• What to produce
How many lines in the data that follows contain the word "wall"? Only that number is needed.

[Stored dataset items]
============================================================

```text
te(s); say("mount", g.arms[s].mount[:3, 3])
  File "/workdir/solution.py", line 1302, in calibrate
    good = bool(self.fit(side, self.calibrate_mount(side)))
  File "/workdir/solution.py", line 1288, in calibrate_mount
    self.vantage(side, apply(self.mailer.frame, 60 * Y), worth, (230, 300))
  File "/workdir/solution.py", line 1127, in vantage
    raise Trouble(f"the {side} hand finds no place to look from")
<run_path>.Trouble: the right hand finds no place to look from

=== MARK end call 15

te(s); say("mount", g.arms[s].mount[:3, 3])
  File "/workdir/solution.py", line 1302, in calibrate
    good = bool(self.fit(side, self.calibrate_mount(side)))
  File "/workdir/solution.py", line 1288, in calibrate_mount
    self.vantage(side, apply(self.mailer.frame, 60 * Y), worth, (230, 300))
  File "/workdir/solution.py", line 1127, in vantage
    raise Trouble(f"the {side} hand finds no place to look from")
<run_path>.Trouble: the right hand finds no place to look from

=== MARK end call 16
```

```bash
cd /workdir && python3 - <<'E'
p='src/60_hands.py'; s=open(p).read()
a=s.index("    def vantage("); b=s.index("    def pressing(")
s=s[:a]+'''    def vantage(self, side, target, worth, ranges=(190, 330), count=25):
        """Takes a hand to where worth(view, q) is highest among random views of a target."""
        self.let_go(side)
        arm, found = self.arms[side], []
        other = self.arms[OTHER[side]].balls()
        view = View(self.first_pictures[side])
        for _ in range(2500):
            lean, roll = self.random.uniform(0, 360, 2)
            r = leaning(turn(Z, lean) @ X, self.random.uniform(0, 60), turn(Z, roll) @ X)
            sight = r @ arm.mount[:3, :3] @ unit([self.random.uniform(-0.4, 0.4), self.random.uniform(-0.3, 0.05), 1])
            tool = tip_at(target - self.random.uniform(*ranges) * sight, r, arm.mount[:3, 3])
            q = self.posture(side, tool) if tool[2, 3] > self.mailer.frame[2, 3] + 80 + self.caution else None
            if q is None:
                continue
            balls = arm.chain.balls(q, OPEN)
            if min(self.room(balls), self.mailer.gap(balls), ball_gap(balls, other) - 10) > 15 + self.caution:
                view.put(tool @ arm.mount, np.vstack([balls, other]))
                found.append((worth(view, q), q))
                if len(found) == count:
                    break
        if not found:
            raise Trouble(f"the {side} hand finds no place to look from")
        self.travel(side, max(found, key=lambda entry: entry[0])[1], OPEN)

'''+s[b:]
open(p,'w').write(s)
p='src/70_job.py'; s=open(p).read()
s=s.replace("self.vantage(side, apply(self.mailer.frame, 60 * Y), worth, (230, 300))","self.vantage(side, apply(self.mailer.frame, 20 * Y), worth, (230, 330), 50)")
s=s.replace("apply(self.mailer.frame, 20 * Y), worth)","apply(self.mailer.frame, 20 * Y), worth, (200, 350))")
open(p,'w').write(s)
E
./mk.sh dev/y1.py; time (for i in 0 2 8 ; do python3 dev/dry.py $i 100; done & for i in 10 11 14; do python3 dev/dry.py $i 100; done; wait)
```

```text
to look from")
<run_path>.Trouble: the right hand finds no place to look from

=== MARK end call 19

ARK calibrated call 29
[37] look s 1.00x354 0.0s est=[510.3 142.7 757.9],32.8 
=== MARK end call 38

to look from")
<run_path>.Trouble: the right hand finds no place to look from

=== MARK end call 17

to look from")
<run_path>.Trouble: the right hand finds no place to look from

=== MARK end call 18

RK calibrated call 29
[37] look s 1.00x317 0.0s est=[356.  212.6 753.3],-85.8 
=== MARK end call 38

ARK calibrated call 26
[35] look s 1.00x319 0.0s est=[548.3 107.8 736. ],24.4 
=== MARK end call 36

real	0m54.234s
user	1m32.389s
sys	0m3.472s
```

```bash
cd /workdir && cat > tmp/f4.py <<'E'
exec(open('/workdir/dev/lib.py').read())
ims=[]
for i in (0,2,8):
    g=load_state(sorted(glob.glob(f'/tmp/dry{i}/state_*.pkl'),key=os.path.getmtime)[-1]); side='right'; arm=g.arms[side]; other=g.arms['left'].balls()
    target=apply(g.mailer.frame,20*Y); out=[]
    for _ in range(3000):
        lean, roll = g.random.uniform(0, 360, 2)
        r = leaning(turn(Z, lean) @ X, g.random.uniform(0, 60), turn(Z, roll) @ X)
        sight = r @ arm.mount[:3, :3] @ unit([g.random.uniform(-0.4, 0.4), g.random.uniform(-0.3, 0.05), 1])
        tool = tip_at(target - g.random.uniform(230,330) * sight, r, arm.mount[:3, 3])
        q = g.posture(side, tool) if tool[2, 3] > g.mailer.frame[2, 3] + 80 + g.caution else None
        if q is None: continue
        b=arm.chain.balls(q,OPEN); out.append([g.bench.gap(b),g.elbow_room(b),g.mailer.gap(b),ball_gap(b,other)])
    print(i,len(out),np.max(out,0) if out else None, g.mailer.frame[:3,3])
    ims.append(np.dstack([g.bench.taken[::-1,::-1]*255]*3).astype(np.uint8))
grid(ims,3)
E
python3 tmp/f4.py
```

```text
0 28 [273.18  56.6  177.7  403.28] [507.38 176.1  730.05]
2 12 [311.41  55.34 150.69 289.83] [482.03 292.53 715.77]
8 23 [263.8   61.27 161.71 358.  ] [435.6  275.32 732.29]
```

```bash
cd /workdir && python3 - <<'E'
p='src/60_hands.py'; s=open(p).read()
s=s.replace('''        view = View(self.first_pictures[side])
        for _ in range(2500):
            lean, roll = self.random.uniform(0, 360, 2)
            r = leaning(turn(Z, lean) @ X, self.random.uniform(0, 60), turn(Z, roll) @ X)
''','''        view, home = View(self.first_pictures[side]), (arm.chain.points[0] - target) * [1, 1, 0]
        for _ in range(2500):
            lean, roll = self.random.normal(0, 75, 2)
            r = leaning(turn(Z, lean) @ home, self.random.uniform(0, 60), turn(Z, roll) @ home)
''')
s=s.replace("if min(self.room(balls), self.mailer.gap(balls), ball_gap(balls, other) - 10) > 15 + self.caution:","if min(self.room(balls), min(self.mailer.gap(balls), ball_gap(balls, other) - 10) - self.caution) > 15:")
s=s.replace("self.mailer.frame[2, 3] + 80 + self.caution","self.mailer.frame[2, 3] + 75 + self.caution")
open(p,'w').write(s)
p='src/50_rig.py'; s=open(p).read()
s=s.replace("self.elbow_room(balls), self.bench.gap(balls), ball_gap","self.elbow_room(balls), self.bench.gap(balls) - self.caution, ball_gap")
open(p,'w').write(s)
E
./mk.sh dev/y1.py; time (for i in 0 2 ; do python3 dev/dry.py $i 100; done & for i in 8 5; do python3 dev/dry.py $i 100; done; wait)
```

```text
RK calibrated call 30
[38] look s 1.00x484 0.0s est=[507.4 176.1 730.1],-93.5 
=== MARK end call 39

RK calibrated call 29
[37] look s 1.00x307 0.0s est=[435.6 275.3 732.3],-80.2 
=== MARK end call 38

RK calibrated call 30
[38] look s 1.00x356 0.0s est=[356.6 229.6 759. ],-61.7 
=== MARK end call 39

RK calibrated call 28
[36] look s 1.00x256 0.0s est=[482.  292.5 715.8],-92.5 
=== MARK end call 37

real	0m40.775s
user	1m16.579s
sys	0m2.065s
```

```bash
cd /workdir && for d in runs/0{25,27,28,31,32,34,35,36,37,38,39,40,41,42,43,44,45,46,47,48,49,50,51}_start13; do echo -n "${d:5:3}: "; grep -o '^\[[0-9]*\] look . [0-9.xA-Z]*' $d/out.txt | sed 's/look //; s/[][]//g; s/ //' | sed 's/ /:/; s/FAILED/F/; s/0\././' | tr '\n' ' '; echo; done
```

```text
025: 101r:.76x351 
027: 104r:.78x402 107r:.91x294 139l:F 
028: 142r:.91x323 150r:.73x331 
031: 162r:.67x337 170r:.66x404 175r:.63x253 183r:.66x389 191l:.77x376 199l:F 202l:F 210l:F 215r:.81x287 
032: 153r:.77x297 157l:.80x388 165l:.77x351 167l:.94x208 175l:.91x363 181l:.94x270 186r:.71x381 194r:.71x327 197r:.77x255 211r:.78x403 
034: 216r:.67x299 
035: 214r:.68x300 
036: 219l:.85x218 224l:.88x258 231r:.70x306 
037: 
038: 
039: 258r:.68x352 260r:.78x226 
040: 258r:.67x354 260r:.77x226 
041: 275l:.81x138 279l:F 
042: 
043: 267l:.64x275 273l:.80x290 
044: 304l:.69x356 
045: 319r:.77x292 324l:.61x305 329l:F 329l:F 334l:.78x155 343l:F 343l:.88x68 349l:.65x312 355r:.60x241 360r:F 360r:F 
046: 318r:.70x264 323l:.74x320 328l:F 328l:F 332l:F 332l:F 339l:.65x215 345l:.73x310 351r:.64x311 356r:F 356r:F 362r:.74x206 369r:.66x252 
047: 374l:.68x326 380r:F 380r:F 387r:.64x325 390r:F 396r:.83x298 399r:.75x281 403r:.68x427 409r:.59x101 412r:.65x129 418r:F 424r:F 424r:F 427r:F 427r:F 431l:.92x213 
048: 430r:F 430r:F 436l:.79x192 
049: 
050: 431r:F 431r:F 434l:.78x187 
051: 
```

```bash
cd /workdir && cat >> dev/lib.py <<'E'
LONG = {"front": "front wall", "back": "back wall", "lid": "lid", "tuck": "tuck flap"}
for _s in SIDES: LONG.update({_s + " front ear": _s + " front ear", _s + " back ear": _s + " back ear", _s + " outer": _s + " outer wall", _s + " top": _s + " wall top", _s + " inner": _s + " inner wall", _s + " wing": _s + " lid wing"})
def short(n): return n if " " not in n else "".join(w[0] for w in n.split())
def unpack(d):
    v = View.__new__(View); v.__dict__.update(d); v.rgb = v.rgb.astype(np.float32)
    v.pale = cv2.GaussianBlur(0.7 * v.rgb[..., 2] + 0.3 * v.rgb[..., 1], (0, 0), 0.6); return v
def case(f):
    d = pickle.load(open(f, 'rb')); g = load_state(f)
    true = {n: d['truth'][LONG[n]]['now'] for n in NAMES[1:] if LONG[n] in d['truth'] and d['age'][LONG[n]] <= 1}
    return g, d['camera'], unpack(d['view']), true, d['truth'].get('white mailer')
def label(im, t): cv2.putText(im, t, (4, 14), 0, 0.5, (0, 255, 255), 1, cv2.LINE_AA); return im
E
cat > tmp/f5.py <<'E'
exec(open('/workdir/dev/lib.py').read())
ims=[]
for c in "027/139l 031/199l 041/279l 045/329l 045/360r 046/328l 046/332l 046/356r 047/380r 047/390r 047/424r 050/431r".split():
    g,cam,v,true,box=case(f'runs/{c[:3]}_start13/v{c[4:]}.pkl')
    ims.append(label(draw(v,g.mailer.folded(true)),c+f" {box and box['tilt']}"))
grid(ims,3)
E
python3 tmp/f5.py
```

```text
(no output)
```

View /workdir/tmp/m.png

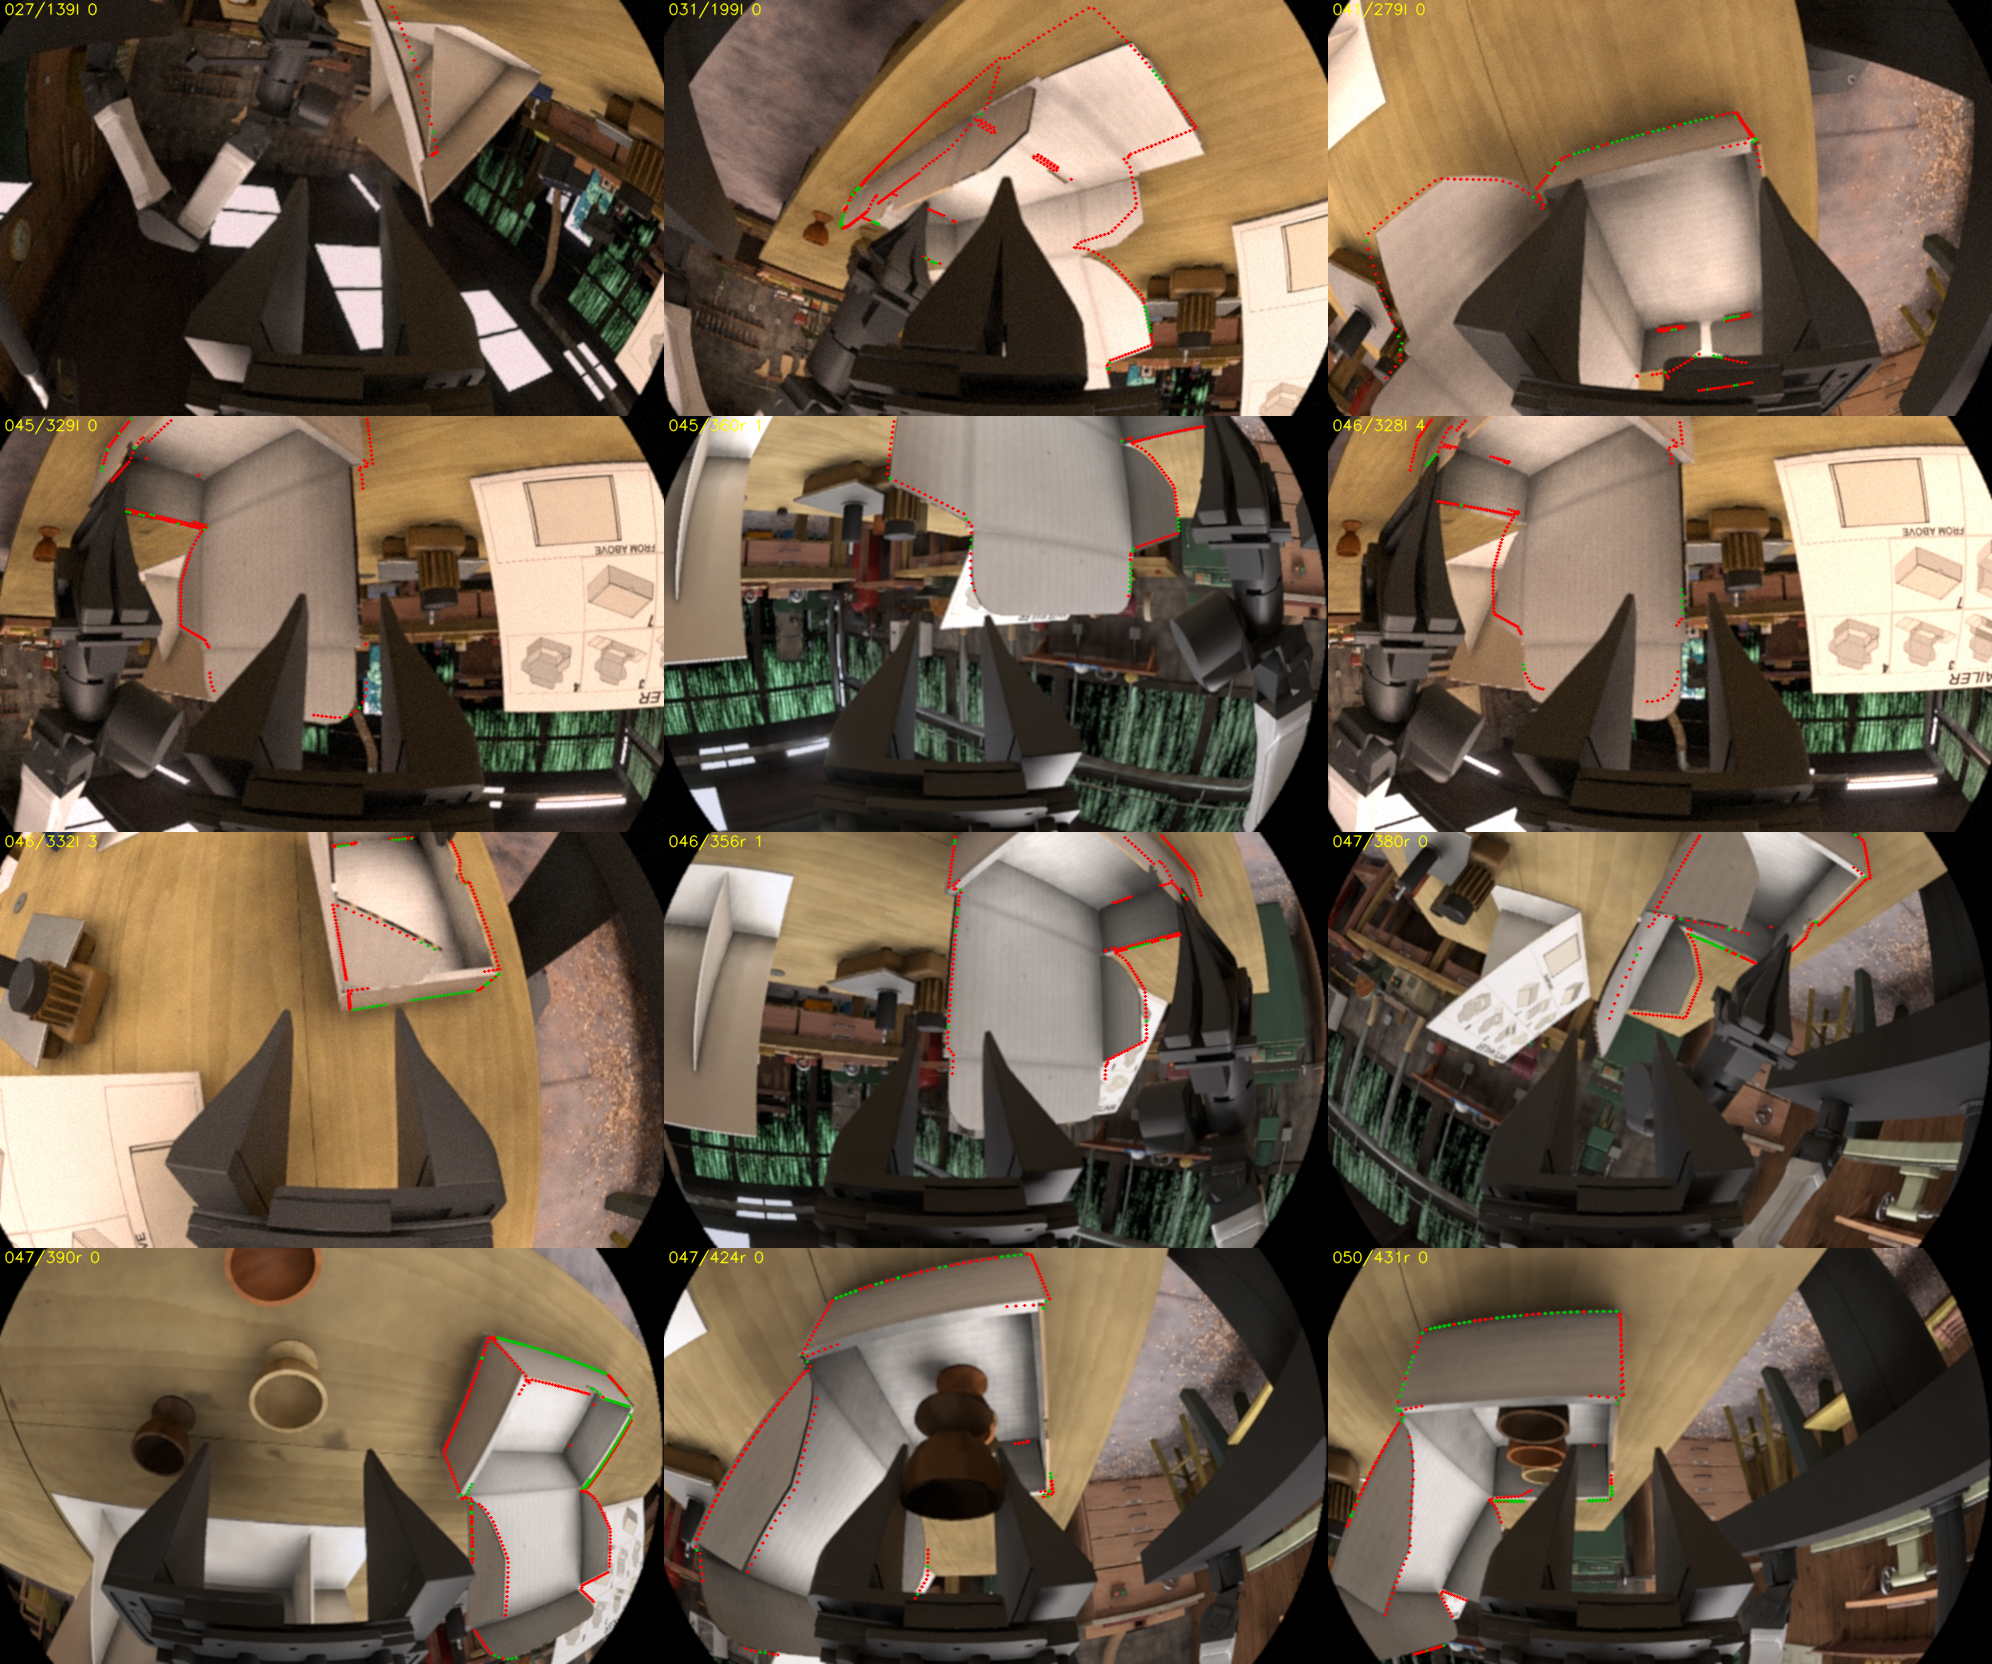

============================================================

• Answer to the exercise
2